Over the summer, Mississippi State University appointed two new department heads.

Brian Shoup was introduced as the head of the Department of Political Science and Public Administration while Daniel Stevens was named the Department of Music’s administrative head.

Along with new department heads, a new interim associate head has been named for the Department of Building Construction Science. Associate Professor Michele Herrmann will be fulfilling the position after working in the department for 12 years.

Shoup has been a member of his department’s faculty for 13 years now and has worked his way through a variety of roles. He has served as an assistant professor, associate professor, undergraduate director and the director of the Mississippi Model Security Council.

Before taking on the role as the head of his department, Shoup served as the interim department head for a year. According to Shoup, that time he served was educational. He had to quickly learn how the role functioned and what the responsibilities would entail.

Shoup took on the role as interim department head in 2021 during the downfall of COVID-19 pandemic.

“One of the biggest things with being an interim is that you’re aware of the fact that you’re sort of a placeholder in the position until you either officially get the job or someone else gets it, and so, in making monumental or significant decisions, you feel a little constrained in that,” Shoup said.

His previous position was especially challenging due to the new developments being prepared, Shoup said. The department has been working to develop an online Master of Public Policy and Administration (MPPA) program.

Designed for professionals working in non-governmental organizations or federal, state and local municipal governments, the MPA gives candidates the training and experience they need.

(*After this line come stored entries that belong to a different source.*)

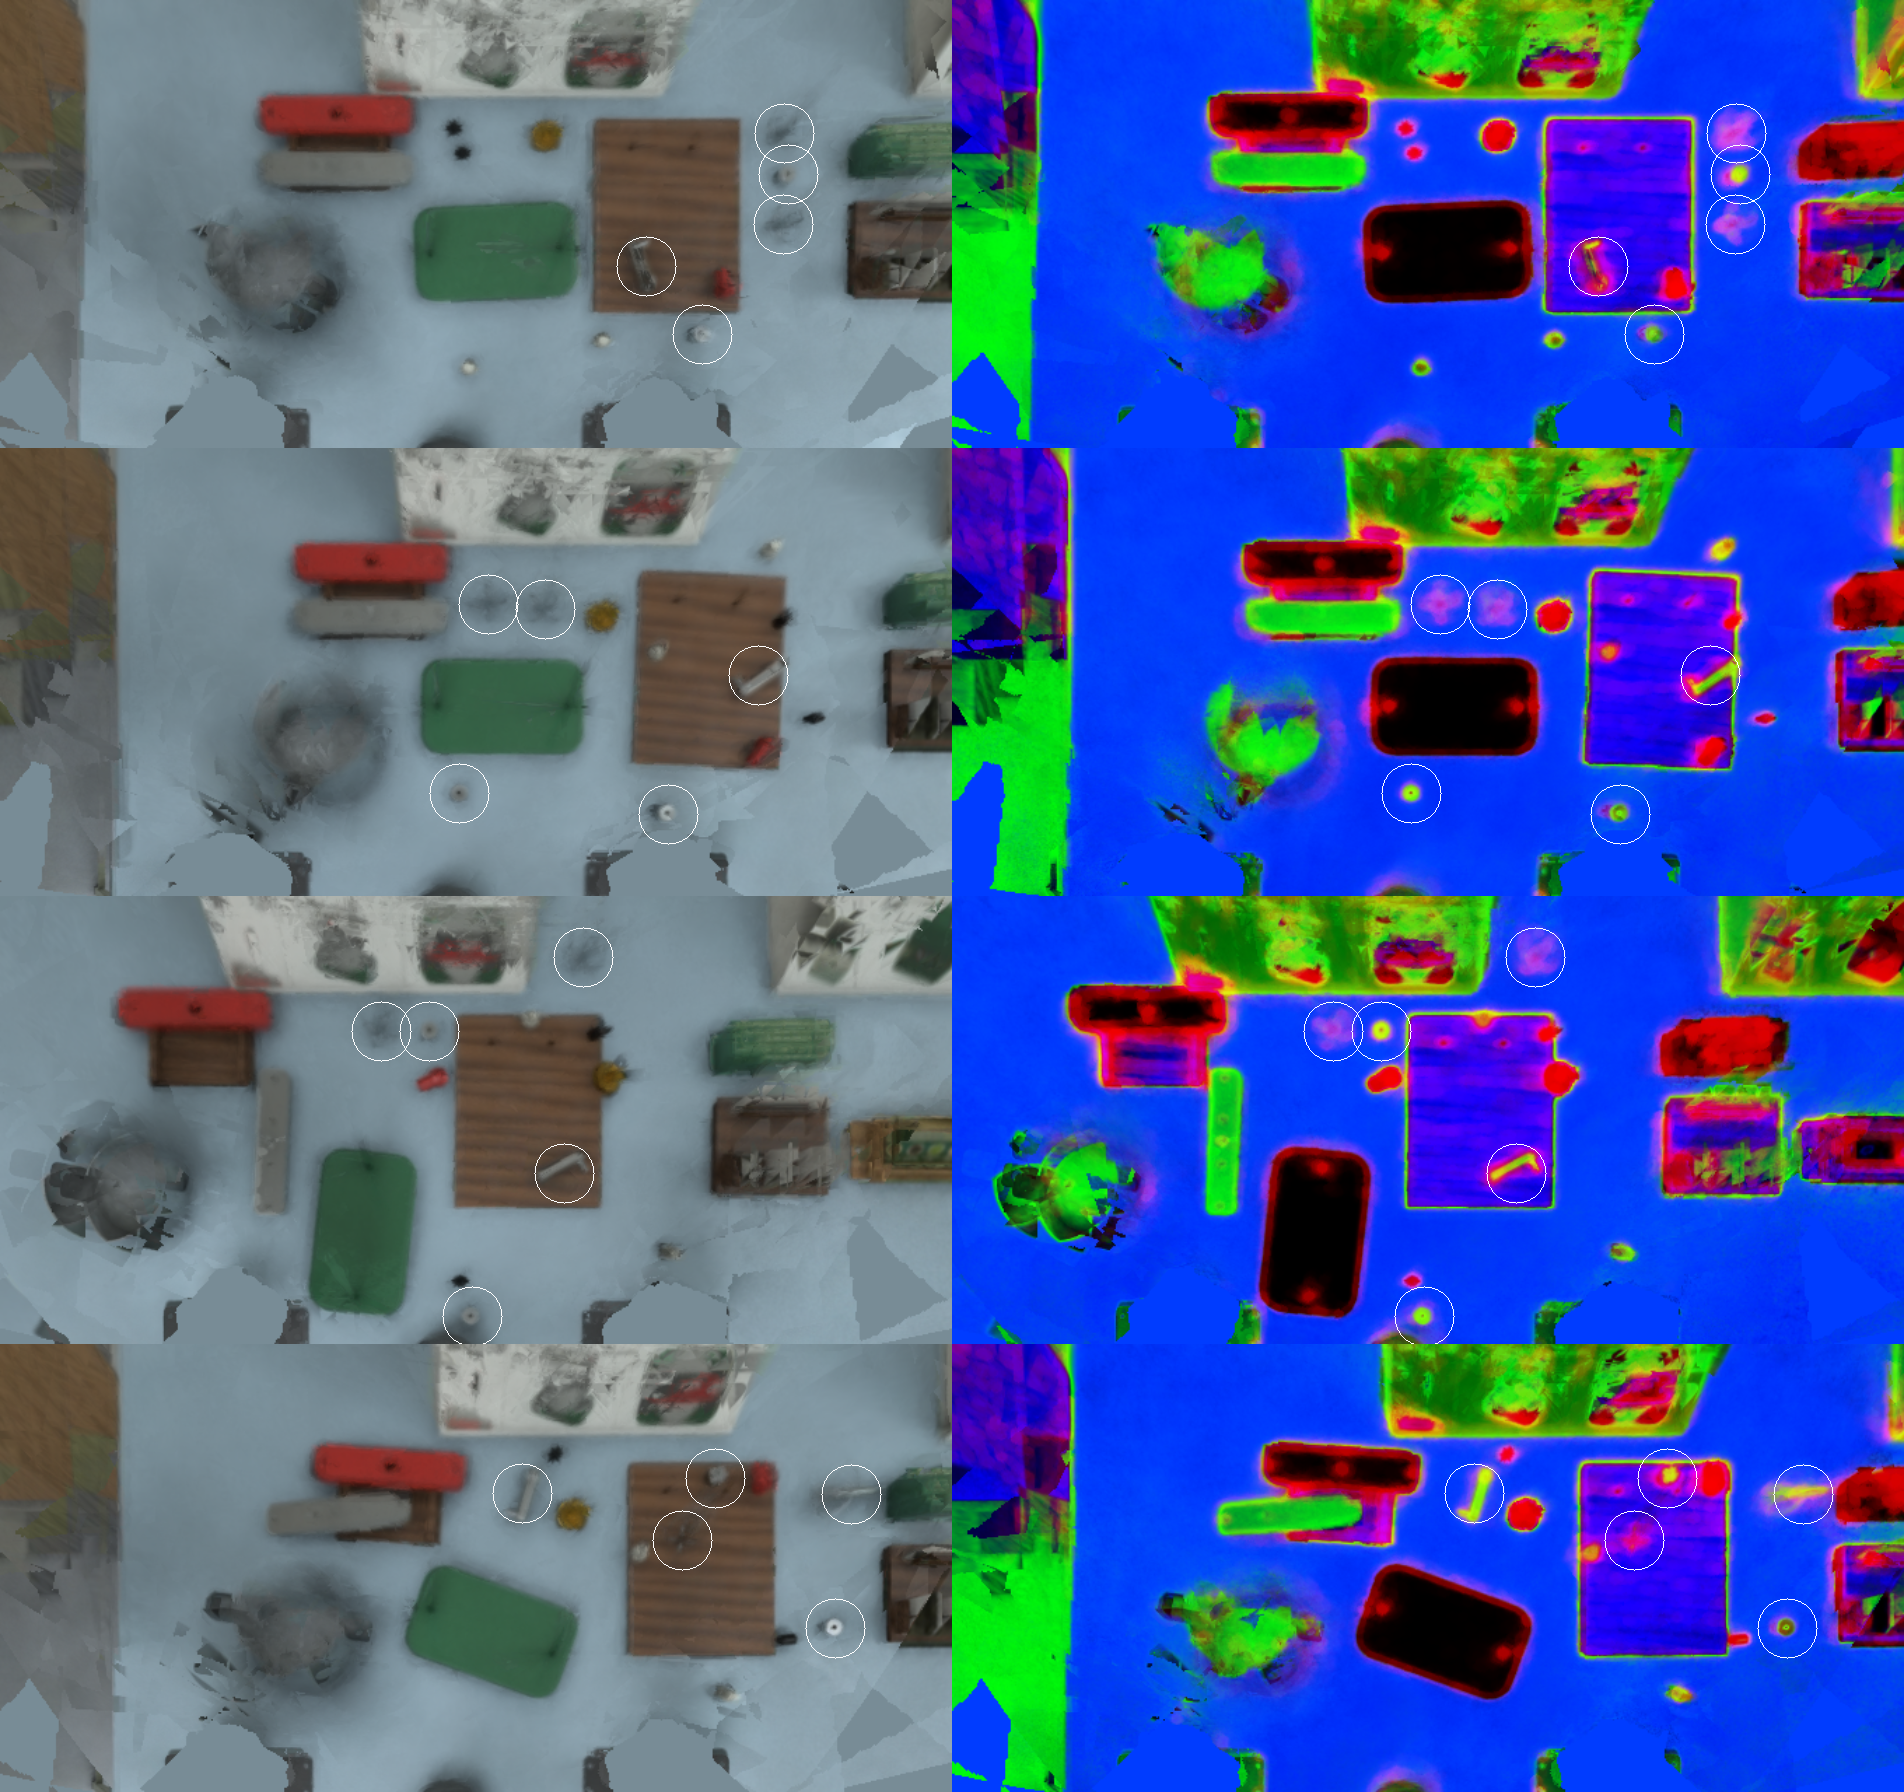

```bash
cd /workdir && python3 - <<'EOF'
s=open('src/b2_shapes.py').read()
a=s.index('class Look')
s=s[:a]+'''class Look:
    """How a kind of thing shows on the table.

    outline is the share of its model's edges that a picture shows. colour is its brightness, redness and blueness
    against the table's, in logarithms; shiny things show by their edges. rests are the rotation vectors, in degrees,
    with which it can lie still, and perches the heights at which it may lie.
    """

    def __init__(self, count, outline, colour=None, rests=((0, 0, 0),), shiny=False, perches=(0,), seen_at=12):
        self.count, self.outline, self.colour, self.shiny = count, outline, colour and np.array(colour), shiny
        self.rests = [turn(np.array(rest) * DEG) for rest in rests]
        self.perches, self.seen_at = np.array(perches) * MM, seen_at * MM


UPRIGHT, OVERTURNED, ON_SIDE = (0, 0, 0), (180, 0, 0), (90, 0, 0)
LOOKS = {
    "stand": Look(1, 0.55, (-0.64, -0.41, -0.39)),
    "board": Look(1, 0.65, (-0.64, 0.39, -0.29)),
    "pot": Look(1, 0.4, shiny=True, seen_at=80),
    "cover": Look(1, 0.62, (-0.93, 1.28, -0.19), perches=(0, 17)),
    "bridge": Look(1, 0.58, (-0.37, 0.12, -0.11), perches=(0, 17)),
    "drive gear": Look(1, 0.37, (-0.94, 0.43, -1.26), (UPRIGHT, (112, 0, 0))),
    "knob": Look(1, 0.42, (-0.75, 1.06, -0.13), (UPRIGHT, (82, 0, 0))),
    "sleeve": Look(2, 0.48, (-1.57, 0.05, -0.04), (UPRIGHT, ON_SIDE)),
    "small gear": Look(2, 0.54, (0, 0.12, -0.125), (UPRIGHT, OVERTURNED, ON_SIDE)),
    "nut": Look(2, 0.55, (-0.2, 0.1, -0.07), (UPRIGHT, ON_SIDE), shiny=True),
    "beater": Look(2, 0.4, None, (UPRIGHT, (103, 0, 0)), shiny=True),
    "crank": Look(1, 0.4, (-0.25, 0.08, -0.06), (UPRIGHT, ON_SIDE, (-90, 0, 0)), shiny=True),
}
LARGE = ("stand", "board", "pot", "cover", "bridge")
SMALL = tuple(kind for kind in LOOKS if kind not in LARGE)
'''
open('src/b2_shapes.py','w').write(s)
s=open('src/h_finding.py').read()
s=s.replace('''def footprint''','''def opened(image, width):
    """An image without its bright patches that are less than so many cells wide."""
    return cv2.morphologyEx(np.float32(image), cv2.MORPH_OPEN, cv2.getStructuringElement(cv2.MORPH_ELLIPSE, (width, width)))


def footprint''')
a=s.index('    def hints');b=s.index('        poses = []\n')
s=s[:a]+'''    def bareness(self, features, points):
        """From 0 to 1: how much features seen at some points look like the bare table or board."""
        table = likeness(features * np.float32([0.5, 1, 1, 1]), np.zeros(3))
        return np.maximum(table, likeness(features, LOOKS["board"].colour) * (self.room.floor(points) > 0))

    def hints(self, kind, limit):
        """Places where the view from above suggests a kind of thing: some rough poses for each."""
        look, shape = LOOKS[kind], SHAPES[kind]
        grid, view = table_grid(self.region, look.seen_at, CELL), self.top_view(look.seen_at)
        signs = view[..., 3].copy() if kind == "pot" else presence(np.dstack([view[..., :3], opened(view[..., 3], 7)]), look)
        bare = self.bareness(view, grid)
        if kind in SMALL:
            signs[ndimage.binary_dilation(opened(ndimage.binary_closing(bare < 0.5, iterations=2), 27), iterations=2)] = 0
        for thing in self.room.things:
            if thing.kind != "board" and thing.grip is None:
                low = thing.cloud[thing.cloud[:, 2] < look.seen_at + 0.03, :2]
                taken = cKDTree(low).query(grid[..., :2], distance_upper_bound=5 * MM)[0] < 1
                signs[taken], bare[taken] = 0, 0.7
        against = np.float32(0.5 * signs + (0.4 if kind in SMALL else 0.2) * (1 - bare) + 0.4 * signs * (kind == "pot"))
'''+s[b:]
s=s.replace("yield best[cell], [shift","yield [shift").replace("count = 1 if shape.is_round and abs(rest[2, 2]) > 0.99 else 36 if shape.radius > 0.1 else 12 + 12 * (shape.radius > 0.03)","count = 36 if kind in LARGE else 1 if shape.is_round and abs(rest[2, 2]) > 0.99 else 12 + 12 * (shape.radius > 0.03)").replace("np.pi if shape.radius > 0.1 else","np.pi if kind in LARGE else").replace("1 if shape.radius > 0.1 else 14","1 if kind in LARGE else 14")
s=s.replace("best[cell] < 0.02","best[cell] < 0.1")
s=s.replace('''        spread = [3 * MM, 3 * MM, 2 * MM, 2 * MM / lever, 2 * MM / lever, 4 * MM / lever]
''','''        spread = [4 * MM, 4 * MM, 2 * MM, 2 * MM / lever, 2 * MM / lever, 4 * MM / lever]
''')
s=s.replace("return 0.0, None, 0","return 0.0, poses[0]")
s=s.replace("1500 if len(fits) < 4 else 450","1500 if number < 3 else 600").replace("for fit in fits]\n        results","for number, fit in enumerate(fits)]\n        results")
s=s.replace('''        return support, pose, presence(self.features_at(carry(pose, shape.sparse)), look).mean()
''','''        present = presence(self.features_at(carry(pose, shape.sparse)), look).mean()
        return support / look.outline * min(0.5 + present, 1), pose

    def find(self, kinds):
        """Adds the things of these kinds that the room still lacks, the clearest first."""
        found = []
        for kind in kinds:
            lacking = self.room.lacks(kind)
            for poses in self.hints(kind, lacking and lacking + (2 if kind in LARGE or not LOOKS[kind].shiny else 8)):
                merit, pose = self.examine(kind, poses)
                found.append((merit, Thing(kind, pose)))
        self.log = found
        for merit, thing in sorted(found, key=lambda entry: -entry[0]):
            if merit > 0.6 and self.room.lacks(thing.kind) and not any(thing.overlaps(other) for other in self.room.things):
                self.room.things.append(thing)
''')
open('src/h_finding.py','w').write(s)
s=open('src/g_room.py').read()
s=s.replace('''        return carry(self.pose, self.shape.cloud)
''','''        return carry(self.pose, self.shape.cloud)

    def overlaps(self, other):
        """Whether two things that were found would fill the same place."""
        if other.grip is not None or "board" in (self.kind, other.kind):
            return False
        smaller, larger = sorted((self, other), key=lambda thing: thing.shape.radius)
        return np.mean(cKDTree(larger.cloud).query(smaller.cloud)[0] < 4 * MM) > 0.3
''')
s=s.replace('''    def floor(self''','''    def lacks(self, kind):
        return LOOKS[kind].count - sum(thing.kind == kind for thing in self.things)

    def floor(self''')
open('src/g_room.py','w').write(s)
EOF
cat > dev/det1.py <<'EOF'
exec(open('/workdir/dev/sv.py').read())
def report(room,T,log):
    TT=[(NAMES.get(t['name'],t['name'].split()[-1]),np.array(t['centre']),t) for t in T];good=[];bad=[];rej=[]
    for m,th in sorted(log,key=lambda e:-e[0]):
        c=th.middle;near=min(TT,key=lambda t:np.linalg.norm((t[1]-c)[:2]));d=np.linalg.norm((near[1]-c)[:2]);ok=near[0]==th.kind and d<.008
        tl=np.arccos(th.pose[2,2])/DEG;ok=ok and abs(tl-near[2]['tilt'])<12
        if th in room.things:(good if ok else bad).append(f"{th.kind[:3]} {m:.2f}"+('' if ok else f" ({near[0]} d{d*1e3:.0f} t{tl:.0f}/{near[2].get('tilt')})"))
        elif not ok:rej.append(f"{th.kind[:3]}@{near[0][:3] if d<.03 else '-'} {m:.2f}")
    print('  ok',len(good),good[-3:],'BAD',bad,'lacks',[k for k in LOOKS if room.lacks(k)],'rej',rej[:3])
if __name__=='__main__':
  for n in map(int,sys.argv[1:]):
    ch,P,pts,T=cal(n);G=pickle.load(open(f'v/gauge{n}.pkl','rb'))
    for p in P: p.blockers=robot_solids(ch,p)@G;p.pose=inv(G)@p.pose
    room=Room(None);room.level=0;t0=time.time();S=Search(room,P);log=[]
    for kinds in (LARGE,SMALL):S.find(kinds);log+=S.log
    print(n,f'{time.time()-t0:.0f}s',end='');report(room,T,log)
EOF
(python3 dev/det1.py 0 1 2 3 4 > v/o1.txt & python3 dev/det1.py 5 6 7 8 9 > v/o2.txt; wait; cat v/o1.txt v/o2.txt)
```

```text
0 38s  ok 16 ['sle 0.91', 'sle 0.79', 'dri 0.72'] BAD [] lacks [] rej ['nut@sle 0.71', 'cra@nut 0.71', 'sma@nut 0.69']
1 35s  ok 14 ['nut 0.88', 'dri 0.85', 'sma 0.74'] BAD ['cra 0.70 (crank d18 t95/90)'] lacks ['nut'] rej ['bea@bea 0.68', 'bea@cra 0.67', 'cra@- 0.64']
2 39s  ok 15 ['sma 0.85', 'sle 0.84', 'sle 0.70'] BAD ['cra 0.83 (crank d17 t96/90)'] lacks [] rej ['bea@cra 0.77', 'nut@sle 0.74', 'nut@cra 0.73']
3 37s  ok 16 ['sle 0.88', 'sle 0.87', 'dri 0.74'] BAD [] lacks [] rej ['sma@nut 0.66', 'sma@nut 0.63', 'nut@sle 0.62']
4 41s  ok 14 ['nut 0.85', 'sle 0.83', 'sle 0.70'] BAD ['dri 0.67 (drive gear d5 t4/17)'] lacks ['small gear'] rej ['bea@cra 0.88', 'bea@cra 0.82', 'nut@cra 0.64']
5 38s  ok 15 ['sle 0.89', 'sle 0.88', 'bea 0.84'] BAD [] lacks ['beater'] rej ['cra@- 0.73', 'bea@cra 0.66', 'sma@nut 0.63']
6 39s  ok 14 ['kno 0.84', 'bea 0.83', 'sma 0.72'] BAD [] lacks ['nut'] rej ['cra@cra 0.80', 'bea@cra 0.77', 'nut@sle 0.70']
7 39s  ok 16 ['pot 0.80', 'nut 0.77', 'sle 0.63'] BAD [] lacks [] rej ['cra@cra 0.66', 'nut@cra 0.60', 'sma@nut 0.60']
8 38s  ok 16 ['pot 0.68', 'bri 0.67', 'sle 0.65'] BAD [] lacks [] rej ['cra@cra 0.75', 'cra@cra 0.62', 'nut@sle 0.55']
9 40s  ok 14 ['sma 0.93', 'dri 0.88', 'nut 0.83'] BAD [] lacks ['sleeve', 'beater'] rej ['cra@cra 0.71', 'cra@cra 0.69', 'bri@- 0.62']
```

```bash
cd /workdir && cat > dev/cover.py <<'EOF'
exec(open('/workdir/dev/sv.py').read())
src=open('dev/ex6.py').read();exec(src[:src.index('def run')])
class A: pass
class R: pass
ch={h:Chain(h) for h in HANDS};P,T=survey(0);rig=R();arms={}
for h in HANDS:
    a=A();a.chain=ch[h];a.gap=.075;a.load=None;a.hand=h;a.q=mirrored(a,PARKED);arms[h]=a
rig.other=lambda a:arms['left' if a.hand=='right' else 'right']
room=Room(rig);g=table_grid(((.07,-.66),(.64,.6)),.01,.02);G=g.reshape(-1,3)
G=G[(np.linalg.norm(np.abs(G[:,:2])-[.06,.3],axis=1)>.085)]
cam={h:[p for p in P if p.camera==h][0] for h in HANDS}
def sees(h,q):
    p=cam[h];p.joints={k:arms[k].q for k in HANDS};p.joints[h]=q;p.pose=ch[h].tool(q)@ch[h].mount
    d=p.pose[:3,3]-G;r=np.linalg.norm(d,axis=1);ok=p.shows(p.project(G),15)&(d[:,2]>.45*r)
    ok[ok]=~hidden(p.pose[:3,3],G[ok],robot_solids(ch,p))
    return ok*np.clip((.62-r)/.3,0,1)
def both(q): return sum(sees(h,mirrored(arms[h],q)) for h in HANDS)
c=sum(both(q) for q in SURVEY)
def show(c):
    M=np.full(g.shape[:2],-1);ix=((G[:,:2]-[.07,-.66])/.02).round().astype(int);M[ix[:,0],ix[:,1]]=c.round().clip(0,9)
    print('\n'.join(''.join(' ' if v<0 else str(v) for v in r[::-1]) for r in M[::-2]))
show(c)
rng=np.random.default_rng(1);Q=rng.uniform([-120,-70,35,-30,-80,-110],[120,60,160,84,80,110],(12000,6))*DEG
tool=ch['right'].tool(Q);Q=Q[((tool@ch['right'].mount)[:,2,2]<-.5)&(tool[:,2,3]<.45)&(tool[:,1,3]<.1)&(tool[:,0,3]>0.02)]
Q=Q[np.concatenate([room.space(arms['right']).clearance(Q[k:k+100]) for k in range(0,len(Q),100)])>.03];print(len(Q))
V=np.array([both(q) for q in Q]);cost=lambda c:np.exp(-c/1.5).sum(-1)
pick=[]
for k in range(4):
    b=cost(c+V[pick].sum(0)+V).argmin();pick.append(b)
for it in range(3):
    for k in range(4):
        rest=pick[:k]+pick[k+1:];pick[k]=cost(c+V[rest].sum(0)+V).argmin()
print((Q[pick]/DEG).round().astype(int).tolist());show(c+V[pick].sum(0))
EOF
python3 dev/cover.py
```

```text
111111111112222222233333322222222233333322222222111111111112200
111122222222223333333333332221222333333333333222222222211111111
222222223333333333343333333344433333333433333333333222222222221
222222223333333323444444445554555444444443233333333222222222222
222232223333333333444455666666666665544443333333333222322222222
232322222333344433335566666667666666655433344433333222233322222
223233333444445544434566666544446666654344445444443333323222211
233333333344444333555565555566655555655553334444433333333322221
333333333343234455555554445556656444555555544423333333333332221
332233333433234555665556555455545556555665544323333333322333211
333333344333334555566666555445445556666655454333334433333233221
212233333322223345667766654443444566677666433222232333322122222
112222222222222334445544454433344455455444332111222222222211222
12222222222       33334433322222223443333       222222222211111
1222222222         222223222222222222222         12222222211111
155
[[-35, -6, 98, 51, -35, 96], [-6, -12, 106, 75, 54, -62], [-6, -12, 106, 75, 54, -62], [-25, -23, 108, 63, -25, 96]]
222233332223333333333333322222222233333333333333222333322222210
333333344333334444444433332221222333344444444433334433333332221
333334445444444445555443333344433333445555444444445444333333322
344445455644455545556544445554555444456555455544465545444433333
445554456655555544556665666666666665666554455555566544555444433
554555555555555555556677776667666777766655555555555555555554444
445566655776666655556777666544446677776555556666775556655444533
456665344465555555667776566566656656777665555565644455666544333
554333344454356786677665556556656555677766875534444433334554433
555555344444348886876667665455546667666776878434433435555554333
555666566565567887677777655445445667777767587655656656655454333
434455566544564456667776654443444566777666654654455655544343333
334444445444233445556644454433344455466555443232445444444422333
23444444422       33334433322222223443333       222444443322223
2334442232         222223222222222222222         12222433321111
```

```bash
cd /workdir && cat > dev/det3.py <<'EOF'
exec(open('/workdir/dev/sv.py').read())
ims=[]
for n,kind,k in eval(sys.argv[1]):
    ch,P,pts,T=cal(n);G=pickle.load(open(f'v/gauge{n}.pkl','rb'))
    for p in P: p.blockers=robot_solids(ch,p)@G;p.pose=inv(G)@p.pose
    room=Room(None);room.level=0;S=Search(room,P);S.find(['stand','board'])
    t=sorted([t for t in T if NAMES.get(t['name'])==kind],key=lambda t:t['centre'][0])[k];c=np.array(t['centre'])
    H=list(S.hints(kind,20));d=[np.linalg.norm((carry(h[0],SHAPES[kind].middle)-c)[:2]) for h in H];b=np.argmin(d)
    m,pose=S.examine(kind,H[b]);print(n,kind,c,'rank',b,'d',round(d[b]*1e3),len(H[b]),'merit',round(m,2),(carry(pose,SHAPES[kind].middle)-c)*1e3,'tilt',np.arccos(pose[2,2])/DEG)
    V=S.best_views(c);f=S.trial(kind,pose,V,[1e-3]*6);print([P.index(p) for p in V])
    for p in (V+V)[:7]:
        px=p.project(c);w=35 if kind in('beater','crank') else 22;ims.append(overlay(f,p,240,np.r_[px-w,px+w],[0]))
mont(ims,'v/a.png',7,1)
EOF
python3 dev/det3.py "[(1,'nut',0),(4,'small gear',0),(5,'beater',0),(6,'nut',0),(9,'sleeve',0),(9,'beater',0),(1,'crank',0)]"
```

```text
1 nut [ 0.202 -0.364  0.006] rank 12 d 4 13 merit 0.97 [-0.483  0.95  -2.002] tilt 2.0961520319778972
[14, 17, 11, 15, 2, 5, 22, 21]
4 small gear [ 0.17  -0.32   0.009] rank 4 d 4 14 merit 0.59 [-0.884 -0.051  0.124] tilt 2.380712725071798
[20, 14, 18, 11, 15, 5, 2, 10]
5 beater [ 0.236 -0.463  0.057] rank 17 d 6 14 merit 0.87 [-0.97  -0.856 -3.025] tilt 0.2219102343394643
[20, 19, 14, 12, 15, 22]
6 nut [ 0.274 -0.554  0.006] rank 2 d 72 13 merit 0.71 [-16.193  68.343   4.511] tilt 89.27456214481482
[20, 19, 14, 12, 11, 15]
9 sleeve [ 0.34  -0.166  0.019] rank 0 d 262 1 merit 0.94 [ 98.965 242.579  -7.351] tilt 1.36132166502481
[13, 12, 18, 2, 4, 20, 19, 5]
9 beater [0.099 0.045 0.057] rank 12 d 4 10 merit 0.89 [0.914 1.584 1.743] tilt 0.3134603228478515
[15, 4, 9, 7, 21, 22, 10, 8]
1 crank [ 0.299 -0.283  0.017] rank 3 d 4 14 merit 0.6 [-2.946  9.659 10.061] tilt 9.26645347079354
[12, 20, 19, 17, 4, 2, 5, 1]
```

Shoup was happy to mention the program is now available.

“One of the things we did at our faculty retreat last week was get everyone in the same room and just kind of have an idea of where we want to be one year from now, where we want to be three years from now and where we want to be five years from now,” Shoup said.

Shoup said he was glad to see that many of the faculty members shared the same visions for the future of the department.

Lauren Arceneaux, a senior double majoring in political science and economics, shared her hopes for the department.

“I’m excited for the future of where this department is heading. I’ve had Dr. Shoup for two classes,” Arceneaux said. “He definitely tries to know each and every one of his students, and he puts in so much extra help to make sure that each of these students are gaining their full potential.”

While Shoup was already involved in his department, Stevens is new to Starkville, and he joined the faculty in July.

However, the musical experience that precedes him is vast.

Stevens has been a full-time orchestra viola player, an upper strings professor and a conductor of symphonies and orchestras. He has been on stage with Grammy-winning artists, brought Disney concerts to life and filled theaters of 1,800 attendees.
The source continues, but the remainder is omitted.